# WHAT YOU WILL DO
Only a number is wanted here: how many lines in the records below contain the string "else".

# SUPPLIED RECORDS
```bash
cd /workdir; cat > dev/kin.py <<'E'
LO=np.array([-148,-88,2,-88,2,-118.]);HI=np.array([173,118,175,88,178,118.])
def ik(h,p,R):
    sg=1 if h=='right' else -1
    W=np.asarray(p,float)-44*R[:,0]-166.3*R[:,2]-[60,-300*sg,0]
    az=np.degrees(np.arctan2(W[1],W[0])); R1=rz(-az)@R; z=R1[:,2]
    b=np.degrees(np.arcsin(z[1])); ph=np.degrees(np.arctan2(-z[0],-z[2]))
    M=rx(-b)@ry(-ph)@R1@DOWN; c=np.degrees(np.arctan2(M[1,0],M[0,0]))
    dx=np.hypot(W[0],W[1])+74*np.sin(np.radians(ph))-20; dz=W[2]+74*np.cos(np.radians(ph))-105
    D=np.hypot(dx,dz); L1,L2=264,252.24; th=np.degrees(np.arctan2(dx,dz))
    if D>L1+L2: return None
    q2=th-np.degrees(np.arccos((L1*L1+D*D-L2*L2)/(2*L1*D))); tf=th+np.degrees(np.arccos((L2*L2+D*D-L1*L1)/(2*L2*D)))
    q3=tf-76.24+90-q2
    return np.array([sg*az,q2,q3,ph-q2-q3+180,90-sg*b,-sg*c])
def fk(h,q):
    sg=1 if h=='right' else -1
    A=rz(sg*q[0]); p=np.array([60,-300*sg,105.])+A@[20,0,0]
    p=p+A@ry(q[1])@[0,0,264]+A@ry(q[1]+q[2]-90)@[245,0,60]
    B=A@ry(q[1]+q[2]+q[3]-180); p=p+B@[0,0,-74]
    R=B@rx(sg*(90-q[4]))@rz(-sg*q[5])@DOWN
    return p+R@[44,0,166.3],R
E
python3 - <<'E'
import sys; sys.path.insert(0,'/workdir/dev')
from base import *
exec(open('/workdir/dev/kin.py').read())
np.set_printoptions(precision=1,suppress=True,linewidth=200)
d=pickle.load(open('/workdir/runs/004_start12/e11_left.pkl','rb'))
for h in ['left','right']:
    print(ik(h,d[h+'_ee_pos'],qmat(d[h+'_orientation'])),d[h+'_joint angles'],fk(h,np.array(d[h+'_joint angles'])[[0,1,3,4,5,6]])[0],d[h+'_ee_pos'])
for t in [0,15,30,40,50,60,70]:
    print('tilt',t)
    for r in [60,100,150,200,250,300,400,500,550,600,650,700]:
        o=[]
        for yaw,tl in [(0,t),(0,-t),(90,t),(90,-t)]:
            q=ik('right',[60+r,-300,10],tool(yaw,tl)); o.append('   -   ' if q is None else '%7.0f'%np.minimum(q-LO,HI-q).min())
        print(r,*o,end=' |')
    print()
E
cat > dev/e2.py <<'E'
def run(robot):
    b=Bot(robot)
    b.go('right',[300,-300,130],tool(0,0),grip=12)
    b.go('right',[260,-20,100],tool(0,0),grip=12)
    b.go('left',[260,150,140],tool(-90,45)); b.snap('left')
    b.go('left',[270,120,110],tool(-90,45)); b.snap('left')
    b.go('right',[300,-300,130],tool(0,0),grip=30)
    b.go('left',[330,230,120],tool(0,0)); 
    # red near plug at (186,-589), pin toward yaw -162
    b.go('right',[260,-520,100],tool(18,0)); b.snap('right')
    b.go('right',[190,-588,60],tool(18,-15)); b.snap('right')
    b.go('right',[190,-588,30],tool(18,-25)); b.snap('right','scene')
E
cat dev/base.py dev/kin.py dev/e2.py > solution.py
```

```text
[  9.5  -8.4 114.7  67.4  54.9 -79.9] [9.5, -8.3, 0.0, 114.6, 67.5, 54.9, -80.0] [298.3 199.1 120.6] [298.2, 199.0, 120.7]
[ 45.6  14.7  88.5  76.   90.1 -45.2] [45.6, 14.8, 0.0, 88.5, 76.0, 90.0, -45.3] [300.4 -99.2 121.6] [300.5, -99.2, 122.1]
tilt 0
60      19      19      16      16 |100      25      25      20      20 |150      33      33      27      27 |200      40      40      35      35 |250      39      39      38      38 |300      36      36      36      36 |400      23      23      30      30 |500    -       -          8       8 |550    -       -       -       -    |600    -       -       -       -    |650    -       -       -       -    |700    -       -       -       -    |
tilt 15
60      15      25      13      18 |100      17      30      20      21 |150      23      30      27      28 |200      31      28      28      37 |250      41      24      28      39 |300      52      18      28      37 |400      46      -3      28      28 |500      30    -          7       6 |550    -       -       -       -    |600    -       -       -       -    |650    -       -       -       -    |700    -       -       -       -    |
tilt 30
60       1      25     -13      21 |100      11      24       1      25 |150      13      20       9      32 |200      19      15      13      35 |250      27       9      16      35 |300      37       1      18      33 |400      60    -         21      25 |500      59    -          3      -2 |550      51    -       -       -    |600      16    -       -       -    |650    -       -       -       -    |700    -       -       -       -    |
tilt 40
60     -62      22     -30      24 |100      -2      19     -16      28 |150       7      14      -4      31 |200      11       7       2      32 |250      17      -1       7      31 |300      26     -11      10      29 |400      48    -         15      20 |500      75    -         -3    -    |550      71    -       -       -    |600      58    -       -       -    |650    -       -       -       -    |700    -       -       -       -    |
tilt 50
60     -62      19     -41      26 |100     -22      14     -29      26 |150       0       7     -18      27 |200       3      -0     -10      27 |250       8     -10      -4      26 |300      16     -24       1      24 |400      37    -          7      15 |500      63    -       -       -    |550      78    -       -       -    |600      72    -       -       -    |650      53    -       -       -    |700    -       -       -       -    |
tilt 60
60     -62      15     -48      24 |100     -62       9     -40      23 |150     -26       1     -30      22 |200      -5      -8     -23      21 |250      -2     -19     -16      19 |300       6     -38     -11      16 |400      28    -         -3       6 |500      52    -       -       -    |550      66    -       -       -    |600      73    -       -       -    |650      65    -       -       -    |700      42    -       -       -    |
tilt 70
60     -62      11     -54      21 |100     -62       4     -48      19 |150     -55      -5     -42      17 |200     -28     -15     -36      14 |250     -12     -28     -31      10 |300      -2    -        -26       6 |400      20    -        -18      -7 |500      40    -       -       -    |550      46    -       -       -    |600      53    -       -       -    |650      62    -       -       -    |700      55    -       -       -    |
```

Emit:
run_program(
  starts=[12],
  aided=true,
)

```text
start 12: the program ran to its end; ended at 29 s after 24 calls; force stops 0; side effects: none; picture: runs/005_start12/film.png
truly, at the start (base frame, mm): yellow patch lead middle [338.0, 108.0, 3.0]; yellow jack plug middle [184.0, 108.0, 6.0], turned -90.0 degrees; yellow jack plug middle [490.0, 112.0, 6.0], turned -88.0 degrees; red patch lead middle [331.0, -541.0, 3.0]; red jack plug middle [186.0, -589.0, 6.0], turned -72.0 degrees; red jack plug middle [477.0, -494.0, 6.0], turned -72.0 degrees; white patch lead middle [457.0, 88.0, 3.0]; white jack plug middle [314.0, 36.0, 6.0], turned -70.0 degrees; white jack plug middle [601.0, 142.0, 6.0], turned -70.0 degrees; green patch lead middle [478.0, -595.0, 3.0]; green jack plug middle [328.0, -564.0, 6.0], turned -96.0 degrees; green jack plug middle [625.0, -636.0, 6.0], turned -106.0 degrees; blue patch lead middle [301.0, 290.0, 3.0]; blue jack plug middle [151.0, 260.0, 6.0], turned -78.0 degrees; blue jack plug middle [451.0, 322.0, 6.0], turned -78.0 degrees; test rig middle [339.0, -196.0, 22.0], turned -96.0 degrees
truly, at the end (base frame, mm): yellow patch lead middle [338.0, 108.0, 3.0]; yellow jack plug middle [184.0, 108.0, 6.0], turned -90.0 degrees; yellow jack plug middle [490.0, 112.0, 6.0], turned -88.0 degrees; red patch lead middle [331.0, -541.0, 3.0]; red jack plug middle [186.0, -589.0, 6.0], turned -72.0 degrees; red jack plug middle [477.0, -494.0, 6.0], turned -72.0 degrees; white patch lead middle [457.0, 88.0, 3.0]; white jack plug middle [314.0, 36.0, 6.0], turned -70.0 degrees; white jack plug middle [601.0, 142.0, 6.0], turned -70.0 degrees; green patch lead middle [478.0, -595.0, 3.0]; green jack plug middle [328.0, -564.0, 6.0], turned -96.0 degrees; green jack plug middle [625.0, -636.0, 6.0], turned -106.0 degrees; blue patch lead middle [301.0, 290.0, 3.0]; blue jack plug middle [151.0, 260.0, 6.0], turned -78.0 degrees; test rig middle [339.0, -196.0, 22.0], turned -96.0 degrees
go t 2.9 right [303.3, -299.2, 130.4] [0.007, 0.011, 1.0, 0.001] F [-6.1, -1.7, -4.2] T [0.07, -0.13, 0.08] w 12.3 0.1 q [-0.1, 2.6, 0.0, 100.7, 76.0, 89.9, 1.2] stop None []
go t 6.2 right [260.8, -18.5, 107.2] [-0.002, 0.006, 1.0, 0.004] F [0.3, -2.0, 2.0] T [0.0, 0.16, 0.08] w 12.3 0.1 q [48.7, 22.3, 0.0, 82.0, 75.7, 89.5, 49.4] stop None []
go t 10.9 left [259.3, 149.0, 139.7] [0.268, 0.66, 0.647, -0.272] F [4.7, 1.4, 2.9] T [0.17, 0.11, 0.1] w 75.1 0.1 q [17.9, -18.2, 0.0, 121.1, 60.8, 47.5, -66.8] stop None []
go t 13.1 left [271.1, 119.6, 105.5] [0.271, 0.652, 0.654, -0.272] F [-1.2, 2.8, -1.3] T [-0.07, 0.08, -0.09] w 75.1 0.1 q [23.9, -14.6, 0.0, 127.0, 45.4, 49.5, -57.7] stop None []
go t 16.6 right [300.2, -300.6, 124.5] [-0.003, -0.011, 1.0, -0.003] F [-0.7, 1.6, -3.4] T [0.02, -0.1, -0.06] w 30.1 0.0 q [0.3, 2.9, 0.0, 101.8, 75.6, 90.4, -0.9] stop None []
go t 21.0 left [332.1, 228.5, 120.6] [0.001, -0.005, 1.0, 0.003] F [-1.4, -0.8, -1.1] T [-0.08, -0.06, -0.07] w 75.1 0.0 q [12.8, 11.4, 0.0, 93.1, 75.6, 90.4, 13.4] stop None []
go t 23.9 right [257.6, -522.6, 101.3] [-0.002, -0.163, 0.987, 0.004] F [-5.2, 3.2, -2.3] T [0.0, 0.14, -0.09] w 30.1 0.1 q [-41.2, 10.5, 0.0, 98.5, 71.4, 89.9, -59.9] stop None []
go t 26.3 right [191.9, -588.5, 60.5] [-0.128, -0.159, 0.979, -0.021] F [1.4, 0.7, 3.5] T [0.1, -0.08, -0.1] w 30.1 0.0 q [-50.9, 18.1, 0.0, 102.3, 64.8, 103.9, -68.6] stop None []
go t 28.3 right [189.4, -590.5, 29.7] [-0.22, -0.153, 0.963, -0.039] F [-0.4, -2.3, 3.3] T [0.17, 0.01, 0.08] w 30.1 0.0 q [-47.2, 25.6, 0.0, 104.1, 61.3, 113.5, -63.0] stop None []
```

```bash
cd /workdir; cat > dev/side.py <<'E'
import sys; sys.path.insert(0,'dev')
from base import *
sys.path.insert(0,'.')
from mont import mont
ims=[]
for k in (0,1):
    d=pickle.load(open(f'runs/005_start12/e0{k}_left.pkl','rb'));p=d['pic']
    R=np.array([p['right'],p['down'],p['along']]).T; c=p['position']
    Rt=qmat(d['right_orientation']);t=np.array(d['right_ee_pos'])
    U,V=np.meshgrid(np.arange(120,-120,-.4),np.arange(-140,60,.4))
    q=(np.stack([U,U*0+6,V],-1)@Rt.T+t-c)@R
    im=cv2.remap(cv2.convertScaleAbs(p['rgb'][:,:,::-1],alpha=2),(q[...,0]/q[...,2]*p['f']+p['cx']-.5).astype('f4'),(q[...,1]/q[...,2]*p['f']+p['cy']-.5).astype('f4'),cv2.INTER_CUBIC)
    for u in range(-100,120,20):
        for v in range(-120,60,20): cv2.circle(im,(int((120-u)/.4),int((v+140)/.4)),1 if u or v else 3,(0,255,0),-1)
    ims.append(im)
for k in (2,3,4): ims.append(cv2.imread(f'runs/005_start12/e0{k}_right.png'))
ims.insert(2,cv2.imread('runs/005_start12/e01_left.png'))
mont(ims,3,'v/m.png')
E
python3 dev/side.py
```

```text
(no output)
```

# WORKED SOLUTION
4